While lakes like Last Chance Lake with high carbonate levels and low biological nitrogen fixation are rare on modern Earth, it is thought that they were much more common on early Earth, especially before the origin of life due to the lack of biological phosphate sink. The early Earth had an atmosphere rich in carbon dioxide, which would have led to increased continental weathering. High weathering rates would in turn create phosphate-rich and carbonate-rich (as well as overall nutrient-rich) lakes, which, combined with the lack of a biological phosphate sink, would allow phosphate concentrations to accumulate.

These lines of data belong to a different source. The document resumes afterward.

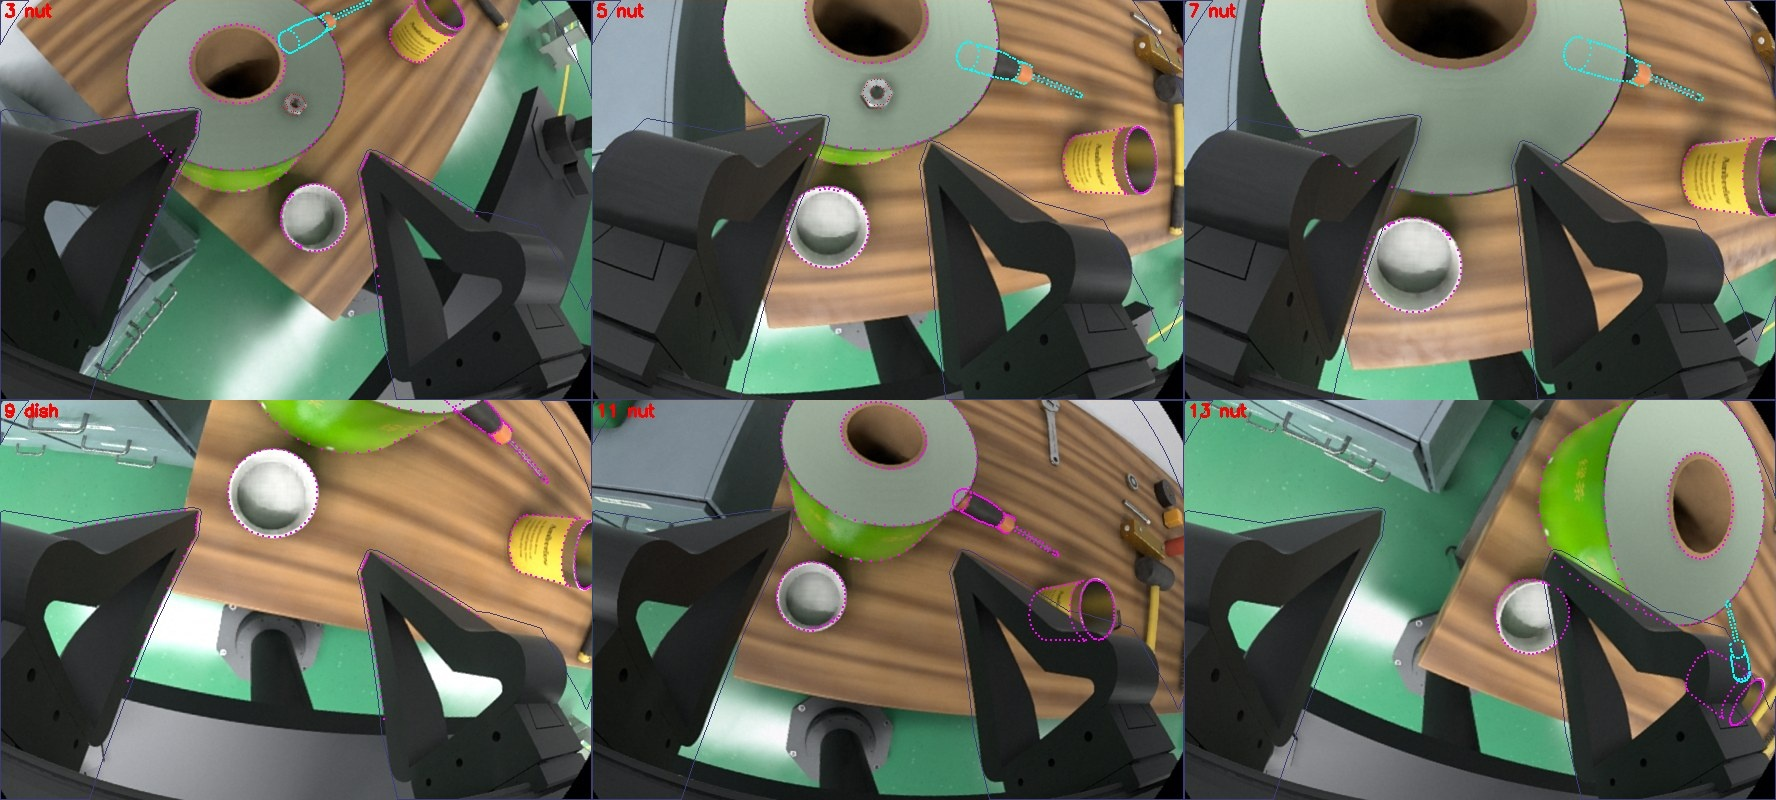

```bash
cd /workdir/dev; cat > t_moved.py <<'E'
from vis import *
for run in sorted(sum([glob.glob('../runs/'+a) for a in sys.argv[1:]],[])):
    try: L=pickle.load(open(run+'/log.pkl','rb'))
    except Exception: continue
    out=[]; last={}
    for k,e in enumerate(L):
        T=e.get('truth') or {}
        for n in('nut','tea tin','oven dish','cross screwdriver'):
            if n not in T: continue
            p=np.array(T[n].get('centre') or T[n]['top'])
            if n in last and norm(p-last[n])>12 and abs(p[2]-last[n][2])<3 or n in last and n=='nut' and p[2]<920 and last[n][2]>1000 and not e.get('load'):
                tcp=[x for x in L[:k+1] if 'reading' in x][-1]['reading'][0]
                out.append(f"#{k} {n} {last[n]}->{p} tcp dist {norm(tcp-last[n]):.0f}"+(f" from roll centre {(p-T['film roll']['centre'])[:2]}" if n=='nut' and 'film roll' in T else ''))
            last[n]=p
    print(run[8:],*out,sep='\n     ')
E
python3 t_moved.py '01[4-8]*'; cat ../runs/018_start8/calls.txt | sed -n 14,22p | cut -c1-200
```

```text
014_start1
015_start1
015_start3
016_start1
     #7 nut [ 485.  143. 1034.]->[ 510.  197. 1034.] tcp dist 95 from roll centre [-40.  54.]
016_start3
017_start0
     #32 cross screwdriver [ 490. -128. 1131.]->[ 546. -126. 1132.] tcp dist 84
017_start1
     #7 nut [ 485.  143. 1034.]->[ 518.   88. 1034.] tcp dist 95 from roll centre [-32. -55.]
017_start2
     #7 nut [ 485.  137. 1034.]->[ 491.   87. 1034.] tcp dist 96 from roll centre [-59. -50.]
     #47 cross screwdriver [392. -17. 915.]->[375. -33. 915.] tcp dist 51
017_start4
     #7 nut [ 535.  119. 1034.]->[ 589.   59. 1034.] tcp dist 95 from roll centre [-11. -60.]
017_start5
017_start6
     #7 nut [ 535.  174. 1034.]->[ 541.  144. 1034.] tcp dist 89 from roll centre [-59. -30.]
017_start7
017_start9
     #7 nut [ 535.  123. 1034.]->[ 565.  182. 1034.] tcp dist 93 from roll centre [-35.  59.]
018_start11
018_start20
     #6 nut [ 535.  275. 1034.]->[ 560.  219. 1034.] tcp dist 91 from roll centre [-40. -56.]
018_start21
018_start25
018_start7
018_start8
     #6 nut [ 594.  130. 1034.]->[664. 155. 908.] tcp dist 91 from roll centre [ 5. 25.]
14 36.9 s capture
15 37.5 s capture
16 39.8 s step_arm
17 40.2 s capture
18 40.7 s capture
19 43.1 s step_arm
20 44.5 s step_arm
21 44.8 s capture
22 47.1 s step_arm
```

In addition, the bedrock beneath Last Chance Lake is basalt, and the earliest land is thought to have been composed of similar volcanic rock. Last Chance Lake is therefore considered a modern analog for lakes on the early Earth, which may have led to the origin of life. Furthermore, Last Chance Lake may help scientists address questions about the possible origin and presence of life on other planets, such as Mars, whose surface is primarily made of basalt and has evidence of ancient lakes.